Centre may fix 2G auction price at Rs 12,000 cr

With the country’s Supreme Court cancelling all 122 second generation (2G) licences granted to eight telecom companies in 2008, the Department of Telecom (Dot) in consultation with Telecom Regulatory Authority of India (Trai), will soon announce the reserve price for auction of 2G spectrum.

A senior DoT official told Deccan Herald that the government is likely to keep the reserve price at around Rs 12,000 crore for a pan-India 6.2 Mhz license, thus pricing each Mhz at Rs 1,935 crore. This price is slightly higher than Rs 10,792 crore recommended by Trai in November 2011 but lower than the highest pan-India bid price for 3G at Rs 16,749 crore in May 2010.

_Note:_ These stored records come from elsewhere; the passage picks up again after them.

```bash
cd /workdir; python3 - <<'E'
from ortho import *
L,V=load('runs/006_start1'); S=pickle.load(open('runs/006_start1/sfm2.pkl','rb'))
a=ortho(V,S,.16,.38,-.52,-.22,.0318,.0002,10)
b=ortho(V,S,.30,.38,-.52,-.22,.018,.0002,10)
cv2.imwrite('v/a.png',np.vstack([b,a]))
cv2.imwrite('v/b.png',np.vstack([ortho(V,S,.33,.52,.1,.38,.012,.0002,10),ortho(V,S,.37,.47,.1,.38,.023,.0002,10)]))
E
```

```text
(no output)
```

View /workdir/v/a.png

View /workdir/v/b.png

At Rs 12,000 crore, the new auction price will be a whopping 7 times higher than Rs 1,651 crore companies paid in 2008, but the reasons for fixing such a high price are many, said the DoT official.
One of the main reasons is that, given the possible ramifications of the 2G scam, the government does not want to take any risk in being shown as favouring business houses with realistic but lower prices. The other reason is that the collection from 2G auction will also help resource-strapped government fill up its coffers to some extent.

Spectrum glut

But the ultimate price of 2G spectrum, like all products, will be determined by the forces of supply and demand. And right now there seems to be a glut in spectrum in relation to low demand for it. According to Trai sources, the cancellation of 2 G licenses will free up 450 Mhz of spectrum and add to it another 211 Mhz already available in the system, the country has 2G spectrum close to 700 Mhz.

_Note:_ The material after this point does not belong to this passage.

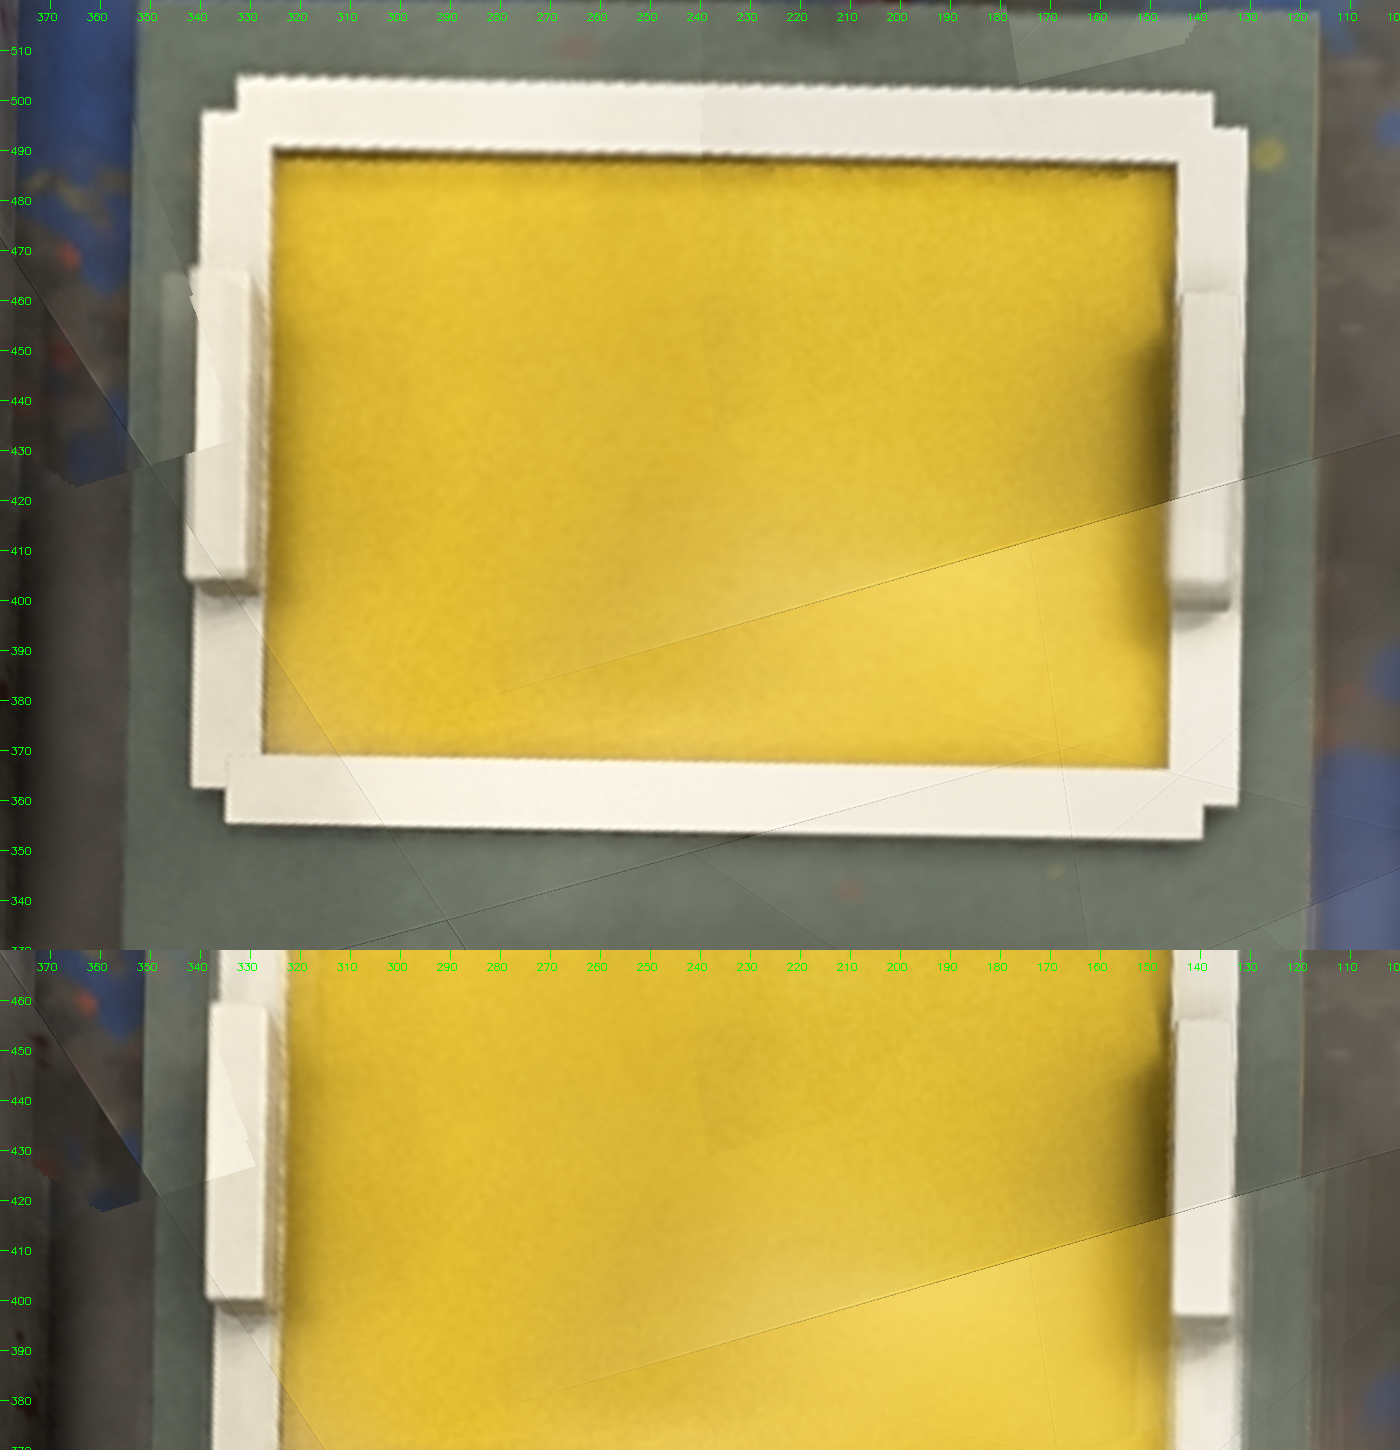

The demand for spectrum, on the other hand, is expected to be tepid because as much as 270 Mhz or 60 per cent from the allotted 450 Mhz in 2008 remained either unutilised or underutilised even after four years.

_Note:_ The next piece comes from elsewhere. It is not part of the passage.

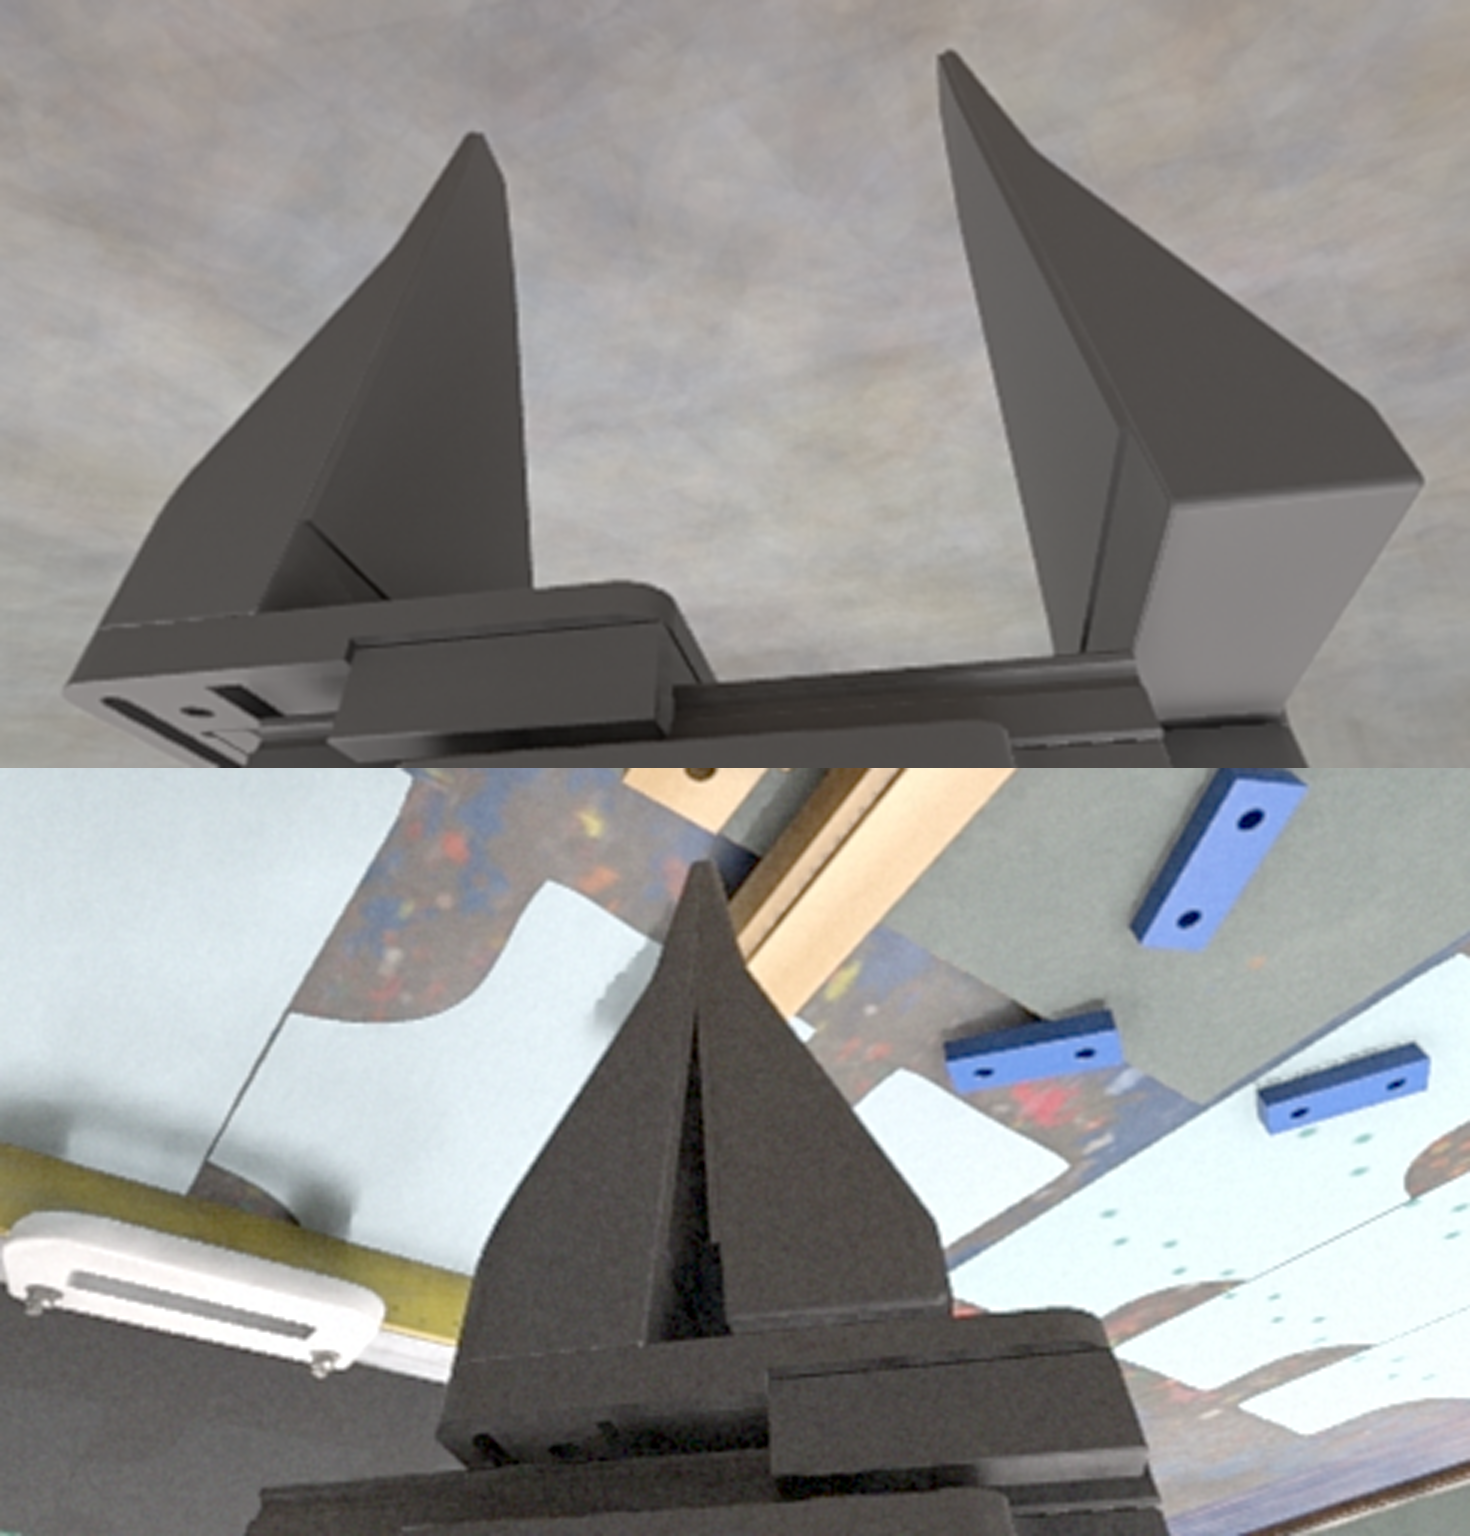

These are held by non-serious telecom companies like Videocon, Loop, Etisalat DB and STel who are yet to roll out their telecom network in a meaningful way even after four years. These companies, market observers believe, are unlikely to bid in auction and will be happy to get their license fee back from the government.

Serious players

Even the serious players like Uninor (a JV of Norway’s Telenor and Unitech) and Sistema Shyam (a JV between Russia’s Sistema and Shyam Telecom are unlikely to pay seven times the original price to regain lost spectrum. Having sunk close to Rs 14,000 crore, Telenor, for example, is already stretched for cash. Besides, the industry is bleeding due to cut-throat competition among players. For the same reason no new player is expected to enter the fray.

The DoT official also said that to keep interest high, Trai is expected to keep the auction open for all, including older players though Telenor wants it to be limited only to those whose licenses were cancelled. Even an open auction is unlikely to support a high reserve price of Rs 12,000 crore as incumbent players, Airtel, Vodafone, Idea, Reliance, Tata Teleservices, who among themselves have 86 per cent of the country’s telecom market, are not in a hurry to garner spectrum. First of all, most of them are sitting on a huge pile of free 2G spectrum. They have also paid heavily for 3G spectrum which they are yet to utilise in a commercially viable way.

The government won’t be much worried if there are no takers for auctions because it will support its point that CAG’s estimate of Rs 1.76 lakh crore loss to the exchequer due to 2G scam is based on faulty assumptions as the real market price would be much lower.